A February 22 Barron's article repeated allegations made last September by Hedgeye analyst Kevin Kaiser that Kinder Morgan entities are skimping on maintenance in order to facilitate distributions. The subsequent drop in KMP and KMI unit prices seems to be related to this. In an article dated September 19, 2013, I concluded there is not sufficient evidence to either confirm or disprove this allegation.

As I see it, the two major issues around maintenance capital expenditures are: 1) whether enough is being spent on maintenance; and 2) whether amounts classified expansion capital should really have been classified as maintenance capital expenditure.

On point 1, more disclosure is needed because a portion of amounts spent on maintenance is expensed and buried within operating expenses. Only the portion that is capitalized is clearly disclosed. True, whether a maintenance expense is capitalized or expensed, it is deducted in deriving DCF. But unless we know the total amount spent on maintenance (expensed plus capitalized), we cannot even begin to assess whether the amount spent is adequate. MLPs including KMP do not provide this information (even if they did, the task would not be easy).
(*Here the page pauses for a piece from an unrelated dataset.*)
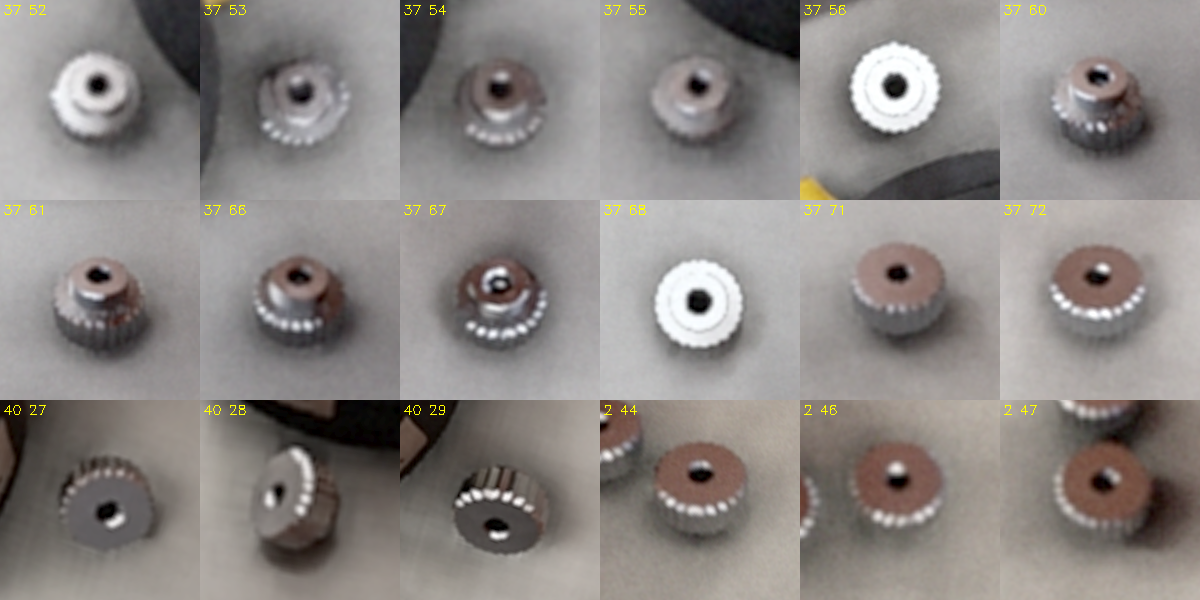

On point 2, correct classification can have a huge impact on DCF and on coverage ratios. The problem is that there does not appear to be a reliable, consistent and standard method of determining into which bucket (expansion vs. sustaining) a capital investment should be placed. I don't see a way of finding out if management inappropriately allocated more than it should have to the expansion bucket, and is thus overstating an MLP's DCF and its DCF coverage ratio.

KMP's Adjusted EBDA per unit grew 7% in 2013 and it is investing substantial amounts in capital expansion programs (the 2014 budget of ~$3.6 billion includes small acquisitions and investment contributions, but excludes asset acquisitions from KMI). KMP increased its quarterly distribution to $1.36 per unit (from $1.35 in 3Q13 and from $1.29 in 4Q12). Distributions for 2013 are up ~7% over 2012 and management guidance for 2014 is for distributions totaling $5.58 per unit, up 5% from $5.33 in 2013. Long-term debt to LTM EBITDA as of 12/31/13 was a manageable 3.7x.

But the pace of growth of Adjusted EBDA per unit has slowed considerably in the third and fourth quarters of 2013 (see my preliminary review of 4Q13 results). Also, KMP's reported distribution coverage is based on cash flows that include items I do not consider sustainable and exclude outflows that would have been required but for KMR holders receiving units in lieu of cash distributions. Finally, KMP will require assistance to meet its 2014 distribution objective in the form of $133 million IDR payments that KMI will waive. KMI will also waive $139 million of IDR payments in 2015 and $116 million in 2016, thereafter decreasing by $5 million per year (the bulk of these amounts are in support of the $5.2 billion Copano acquisition that closed on May 1, 2013).

Investors seeking more rapid distribution growth and/or concerned with KMP's distribution coverage for reasons detailed in this report should look at KMI which, at ~5.1%, yields less than KMP's 7.3% but has increased its 2013 projection of distribution growth to 14% over 2012 and provides a better alignment of interests with Kinder Morgan's management.